For what it is worth, however, a facilitation desk was set up for the people of South Waziristan inside the Gulistan-e-Jauhar NADRA Center in Karachi after MNA Maulana Jamaluddin of the agency put in a word.
Life in Karachi
When the Mehsuds came to Karachi, they found no one wanted to employ them.
“People from Fata, especially from South Waziristan, are especially denied jobs in the textile factories in Landhi Industrial Area,” says Saeed Khan, a district president of the Awami National Party and a DMC Malir district labour council member. Private firms were especially cagey.

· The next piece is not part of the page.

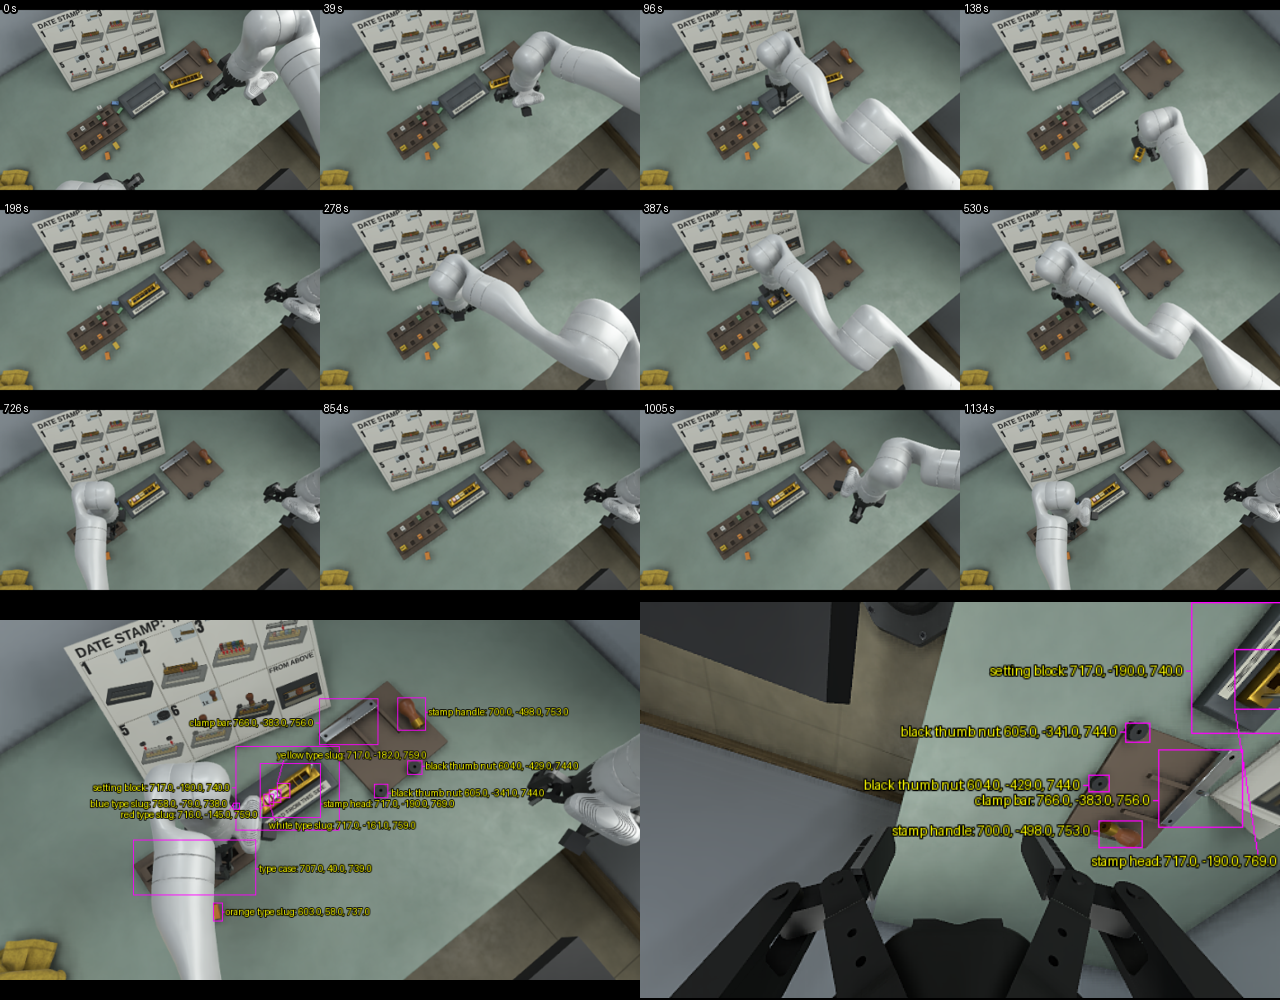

“I’m an electrical engineer but people would be shocked when I introduced myself as a Mehsud from South Waziristan,” says Fida Muhammad Mehsud, an employee with a private firm. He now lives in Sohrab Goth.
The years between 2010 and 2015 were tough for Pakhtun in general and Mehsud in particular in Karachi. “I observed that people from Waziristan and I, myself, had to hide our identities for fear of being linked to the Taliban,” he says. “But people have now realized we are ourselves a victim of terror.”
Mehmood Jan, a driver by profession who is in his early 30s, arrived in Karachi in September 2012 and tried to rent a flat for his family. “I was denied stay in a hotel because I had a Waziristan address on my CNIC,” he says. “I had to spend that night in a mosque.”
With time, some perceptions had changed. Ironically, when the Rangers started a city-wide operation against terrorists, their sympathisers and collaborators, in 2013 Karachi became a little safer. Muhammad Rehman, a rickshaw driver from Buner who now lives in Hijrat Colony, says the operation meant that previously no-go areas for Pakhtun such as Golimar and Lalukhet are no longer off limits. “Gone are the days when na-maloom afraad used to keep different localities and routes closed.”
Noor Shah, 48, also from South Waziristan, now lives in Lyari with his eight-member extended family who had to flee after security forces ordered them to vacate the area in 2009. “I had to travel on foot for eight hours to reach Gomal,” he says, referring to the plain near Dera Ismail Khan. Today he runs a roadside kiosk and two of his young sons work as daily wage labourers in Karachi. Four of his children go to school. “I don’t want anything except peace,” he says. “I neither want a big business nor a big house. I want to live with my children away from militancy and violence.”